October 25th, 2014 · No Comments

A seven-point checklist for councillor selection

There are over 20 registered candidates running to represent Ward 20, Trinity-Spadina, as city councillor. It’s a large and diverse pool, and we play homage to all those who have put their names forward, as they contribute to our democratic process and make our city a great place to call home. That said, with such a sizeable pool of candidates, it’s virtually impossible to feature each of their views on the municipal issues. Further, this ward cuts a wide swath through the readership area of the Annex and Liberty Gleaners; roughly from the train tracks at Dupont Street all the way to the harbour, and from Bathurst Avenue in the west to University Avenue in the east. And the list of issues facing the ward is as large as the ward itself. So instead of a round-up on each candidate, we have prepared the following checklist to keep in mind while you consider who should earn your support to be this ward’s next city councillor.

Are they one-issue wonders? Ward 20 has a lot of files that the sitting councillor must carry. So, if the candidate is only on about hot dog carts, bike lanes, or building blimps to get us to and from Pearson Airport, then perhaps you should give them a pass.

Do they understand that Toronto, and the ward itself, is a collection of neighbourhoods, divided in more ways than we can list? Most of these neighbourhoods include main streets, where the intersection of residents and small (and large) businesses matter. Maintaining diverse business strips to serve the needs of residents helps keep our communities liveable. Do they know that business property taxes are too high?

Does the candidate “get” city building?
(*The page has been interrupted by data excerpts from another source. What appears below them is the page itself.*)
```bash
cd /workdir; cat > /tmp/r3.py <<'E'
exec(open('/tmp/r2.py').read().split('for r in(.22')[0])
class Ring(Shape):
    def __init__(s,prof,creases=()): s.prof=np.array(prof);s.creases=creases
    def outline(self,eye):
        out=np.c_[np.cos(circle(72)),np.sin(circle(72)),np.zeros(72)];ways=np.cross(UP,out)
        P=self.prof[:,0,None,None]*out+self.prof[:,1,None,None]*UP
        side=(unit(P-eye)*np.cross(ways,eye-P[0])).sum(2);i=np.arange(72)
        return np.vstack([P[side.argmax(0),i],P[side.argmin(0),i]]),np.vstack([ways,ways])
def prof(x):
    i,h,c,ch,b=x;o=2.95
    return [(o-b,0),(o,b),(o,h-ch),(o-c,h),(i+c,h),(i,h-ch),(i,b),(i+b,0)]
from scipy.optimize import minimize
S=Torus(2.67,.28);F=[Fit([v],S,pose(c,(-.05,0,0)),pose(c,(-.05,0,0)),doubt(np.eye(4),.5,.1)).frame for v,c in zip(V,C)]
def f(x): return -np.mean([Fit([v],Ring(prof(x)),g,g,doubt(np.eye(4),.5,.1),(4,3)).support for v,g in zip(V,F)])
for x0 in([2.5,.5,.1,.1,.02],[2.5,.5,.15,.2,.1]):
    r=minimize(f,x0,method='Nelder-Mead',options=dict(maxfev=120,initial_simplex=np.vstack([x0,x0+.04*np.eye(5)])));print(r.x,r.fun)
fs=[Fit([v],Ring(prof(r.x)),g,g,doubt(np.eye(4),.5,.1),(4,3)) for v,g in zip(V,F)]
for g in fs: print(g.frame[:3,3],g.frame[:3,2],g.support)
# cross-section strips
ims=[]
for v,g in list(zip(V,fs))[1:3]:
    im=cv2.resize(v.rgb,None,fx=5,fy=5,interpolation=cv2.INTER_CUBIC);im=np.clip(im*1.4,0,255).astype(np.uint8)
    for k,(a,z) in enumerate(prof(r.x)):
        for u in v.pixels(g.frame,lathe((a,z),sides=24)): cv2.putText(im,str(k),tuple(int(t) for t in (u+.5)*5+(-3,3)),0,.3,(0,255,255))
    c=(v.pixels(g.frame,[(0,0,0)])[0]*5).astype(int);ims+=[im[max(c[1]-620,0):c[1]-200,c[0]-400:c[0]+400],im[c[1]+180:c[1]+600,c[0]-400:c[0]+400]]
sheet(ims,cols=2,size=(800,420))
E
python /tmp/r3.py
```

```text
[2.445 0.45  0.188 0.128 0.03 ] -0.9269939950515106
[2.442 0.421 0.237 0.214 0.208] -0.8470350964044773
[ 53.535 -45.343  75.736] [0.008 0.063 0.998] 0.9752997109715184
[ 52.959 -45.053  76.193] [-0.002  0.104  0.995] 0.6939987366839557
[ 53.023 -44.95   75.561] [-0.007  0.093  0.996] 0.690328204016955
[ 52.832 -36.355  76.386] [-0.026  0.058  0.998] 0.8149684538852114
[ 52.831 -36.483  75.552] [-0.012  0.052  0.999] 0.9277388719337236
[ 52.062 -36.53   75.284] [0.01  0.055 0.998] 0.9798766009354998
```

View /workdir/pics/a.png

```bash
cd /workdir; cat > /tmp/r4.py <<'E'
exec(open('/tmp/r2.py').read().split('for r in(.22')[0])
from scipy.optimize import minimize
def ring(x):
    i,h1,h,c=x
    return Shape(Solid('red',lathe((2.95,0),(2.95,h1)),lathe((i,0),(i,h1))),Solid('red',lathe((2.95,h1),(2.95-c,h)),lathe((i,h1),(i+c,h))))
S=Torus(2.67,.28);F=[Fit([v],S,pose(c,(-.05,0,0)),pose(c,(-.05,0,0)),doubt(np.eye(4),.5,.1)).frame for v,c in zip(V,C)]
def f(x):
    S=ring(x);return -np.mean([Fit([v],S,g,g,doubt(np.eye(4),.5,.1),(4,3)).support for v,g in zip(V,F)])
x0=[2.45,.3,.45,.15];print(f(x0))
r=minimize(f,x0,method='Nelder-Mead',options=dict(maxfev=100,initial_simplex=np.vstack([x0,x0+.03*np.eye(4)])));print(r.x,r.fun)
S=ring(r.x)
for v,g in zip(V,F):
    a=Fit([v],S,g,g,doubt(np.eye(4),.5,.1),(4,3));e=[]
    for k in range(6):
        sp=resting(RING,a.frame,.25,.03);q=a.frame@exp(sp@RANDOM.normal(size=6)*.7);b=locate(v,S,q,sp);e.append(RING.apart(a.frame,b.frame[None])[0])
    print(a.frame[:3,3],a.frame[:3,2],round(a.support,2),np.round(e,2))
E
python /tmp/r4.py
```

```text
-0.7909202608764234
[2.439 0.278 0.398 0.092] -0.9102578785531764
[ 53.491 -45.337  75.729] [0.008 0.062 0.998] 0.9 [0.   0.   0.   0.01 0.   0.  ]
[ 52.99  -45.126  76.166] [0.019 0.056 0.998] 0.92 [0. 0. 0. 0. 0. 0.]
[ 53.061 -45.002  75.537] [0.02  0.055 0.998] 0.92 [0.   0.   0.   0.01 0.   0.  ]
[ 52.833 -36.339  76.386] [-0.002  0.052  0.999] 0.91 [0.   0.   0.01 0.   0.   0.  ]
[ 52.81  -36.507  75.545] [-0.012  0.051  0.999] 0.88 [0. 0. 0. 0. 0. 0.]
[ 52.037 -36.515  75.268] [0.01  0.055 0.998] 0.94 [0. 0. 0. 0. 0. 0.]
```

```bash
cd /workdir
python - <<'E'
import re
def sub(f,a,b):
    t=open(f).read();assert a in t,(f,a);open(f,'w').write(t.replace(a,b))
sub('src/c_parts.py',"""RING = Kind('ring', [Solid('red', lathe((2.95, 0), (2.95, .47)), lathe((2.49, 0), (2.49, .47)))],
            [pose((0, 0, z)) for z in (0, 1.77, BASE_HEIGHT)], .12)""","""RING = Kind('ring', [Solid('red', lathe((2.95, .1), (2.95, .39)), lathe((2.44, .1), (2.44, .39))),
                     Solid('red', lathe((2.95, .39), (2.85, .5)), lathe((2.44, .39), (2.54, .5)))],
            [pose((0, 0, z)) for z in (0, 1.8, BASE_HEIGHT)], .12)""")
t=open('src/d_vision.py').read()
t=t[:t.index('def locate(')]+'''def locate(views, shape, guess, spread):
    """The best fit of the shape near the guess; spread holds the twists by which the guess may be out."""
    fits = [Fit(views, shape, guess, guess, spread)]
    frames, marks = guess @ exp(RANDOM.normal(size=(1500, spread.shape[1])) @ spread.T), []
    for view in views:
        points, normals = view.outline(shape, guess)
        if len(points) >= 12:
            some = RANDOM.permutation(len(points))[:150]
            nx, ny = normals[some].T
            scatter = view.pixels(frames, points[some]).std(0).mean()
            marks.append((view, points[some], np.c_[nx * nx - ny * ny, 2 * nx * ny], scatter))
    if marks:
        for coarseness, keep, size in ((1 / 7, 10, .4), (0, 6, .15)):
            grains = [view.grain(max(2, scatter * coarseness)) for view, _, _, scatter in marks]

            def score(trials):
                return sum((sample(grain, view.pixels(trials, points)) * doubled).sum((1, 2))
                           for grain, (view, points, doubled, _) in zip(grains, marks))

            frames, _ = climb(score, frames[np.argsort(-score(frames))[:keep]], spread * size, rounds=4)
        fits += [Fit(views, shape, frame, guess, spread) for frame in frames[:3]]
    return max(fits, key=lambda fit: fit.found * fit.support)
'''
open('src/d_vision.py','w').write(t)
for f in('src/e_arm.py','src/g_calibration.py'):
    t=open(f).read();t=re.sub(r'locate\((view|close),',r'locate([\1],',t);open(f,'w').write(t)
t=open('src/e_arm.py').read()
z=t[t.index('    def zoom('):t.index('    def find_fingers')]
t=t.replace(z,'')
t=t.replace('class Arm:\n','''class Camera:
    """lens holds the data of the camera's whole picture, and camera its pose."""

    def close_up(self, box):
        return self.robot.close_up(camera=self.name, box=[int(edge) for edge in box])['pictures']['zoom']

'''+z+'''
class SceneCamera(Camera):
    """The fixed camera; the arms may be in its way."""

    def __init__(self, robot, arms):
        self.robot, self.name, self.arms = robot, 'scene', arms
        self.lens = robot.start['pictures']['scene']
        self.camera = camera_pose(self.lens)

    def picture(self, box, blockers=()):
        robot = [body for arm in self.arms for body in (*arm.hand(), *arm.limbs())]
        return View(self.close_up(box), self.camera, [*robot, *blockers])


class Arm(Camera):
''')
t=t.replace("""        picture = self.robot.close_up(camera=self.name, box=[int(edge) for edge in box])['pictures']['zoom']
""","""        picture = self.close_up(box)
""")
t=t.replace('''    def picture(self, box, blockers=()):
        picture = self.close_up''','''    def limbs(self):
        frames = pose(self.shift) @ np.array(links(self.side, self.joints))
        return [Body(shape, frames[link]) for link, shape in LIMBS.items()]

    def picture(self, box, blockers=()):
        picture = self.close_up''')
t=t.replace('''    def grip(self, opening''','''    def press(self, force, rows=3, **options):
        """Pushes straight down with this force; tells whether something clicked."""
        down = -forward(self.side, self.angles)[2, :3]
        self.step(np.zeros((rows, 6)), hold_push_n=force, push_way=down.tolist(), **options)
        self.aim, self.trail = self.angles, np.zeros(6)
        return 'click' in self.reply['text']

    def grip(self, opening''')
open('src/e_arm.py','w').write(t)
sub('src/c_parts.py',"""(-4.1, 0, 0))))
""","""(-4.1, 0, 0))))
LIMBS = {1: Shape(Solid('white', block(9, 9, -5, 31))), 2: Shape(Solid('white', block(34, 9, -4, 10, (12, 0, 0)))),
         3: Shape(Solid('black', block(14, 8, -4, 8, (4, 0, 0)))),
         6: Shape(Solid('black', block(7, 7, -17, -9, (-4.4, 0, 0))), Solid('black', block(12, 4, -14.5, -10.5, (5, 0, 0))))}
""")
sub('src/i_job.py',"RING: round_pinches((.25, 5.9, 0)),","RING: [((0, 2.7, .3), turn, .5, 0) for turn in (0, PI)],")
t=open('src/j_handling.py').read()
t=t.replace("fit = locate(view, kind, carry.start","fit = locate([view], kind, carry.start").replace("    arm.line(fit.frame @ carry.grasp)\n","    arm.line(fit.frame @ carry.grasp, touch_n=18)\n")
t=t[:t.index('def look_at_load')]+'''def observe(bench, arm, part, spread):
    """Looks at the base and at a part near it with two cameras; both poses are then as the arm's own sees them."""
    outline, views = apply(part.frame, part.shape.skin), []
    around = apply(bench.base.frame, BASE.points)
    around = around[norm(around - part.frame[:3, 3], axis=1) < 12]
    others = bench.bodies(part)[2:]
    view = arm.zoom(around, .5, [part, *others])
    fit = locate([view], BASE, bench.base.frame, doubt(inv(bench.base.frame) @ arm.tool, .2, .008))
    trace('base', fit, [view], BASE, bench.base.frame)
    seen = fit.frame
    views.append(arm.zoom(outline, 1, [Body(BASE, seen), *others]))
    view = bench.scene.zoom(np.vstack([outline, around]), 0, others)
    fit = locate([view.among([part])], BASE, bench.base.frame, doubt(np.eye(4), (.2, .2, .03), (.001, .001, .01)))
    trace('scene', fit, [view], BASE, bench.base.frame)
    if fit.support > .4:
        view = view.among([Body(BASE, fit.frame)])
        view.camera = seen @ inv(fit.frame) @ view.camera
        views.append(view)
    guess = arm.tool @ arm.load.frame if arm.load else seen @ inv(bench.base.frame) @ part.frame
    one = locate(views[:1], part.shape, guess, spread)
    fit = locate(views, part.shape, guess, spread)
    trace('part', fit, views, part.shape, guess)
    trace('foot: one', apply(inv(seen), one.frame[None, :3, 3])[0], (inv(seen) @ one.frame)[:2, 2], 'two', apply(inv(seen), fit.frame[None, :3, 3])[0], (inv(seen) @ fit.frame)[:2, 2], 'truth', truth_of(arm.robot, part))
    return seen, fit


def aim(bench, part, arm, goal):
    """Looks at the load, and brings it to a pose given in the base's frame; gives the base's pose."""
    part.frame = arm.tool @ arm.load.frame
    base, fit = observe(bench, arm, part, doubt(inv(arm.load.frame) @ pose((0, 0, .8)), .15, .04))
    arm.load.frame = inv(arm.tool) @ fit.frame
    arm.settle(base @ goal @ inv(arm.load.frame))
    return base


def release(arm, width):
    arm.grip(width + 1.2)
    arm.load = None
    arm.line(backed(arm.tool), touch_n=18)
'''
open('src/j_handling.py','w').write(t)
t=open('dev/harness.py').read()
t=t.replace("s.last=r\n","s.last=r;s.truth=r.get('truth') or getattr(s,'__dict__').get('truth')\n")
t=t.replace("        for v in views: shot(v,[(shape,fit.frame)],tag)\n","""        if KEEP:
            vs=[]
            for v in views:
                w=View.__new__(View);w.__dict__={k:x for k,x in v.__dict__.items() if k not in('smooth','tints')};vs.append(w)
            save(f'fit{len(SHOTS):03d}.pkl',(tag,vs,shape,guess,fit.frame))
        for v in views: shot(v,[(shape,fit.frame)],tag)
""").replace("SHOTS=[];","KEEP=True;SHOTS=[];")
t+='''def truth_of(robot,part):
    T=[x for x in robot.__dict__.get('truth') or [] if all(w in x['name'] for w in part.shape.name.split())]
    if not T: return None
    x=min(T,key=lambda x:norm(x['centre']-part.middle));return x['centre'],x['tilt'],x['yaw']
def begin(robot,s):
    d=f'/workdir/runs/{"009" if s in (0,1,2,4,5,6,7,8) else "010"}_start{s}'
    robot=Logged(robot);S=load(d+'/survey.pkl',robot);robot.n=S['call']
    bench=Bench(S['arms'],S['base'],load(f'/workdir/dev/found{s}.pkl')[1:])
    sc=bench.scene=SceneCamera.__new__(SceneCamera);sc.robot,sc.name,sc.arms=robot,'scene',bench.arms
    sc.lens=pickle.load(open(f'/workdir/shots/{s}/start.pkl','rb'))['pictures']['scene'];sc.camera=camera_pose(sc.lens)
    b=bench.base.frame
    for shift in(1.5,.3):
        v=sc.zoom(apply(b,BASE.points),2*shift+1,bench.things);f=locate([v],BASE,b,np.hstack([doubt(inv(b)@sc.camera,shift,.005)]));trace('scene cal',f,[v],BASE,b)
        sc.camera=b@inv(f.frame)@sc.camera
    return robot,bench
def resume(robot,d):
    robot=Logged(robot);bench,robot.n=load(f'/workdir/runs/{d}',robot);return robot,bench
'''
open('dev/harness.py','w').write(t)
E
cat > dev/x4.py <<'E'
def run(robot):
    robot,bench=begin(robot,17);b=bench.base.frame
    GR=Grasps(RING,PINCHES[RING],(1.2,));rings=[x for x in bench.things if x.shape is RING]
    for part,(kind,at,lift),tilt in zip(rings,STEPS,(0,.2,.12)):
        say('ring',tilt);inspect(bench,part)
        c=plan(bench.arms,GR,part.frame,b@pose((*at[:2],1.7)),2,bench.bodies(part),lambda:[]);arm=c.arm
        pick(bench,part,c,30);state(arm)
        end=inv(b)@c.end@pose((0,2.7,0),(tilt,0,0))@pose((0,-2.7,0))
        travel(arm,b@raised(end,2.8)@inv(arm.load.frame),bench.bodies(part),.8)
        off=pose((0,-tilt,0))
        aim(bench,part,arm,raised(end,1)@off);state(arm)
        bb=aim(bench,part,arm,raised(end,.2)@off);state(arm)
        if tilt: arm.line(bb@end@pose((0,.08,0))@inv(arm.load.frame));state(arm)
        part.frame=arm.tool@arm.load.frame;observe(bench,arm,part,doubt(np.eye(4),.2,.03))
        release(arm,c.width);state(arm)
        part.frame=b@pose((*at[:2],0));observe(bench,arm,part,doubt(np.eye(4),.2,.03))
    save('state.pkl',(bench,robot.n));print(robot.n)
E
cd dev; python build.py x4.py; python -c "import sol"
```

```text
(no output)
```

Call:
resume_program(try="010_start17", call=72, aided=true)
This encompasses a lot of files: transit, congestion, efficient energy management, the Billy Bishop City Centre Airport, the Pan-Am Games, and more. Each of these comes with down and upsides for specific neighbourhoods, but on the whole what’s good for the city is generally good for us all in the long run.

Listen to the loudest voices with a grain of salt. We live in a representational democracy. Interest groups ought not to dictate the councillor’s actions, though they should inform his or her views. The successful councillor should possess courage of conviction. There will be another election in four years. So what. Too many councillors live in fear of that judgment day. This fear renders too many politicians impotent throughout their terms, unable to take effective action for fear of reprisal of the voters. If at all possible, you should select a candidate who is prepared to lead in the spirit of his or her conscience.

Is the candidate a team player (and the team we refer to is Team Toronto)? For the most part the business of municipal governance is not a left-right game, though somehow this has been entrenched as an accepted reality in the city council chambers.

The successful candidate must “play” on both sides to try and get what is best for the ward and for the city as a whole. Sometimes that will mean that a “left-leaning” politician should support private garbage collection, while at other times it will mean that a “right-leaning” one must support building more affordable housing. In each case, it will be because it’s the right thing to do.

The successful candidate ought not to be afraid of change. The only constant after all is change itself. In a city so widely rich in diversity the real challenge is how to embrace it. Opposing it is counterproductive.

In a meeting with business improvement areas, mayoral candidate John Tory noted that “some councillors employ rope-a-dope,” a technique used by former heavy weight boxing champ Muhammad Ali: assuming a protective stance, Ali would lean against the ropes, which in turn would absorb most of his opponent’s blows, eventually causing his opponent to punch himself out. In Toronto, some councillors lean on the bureaucracy, and avoid having to ever take decisive action. Avoid that candidate.

That may be a tall order, but hopefully you choose someone that meets at least some of these criteria.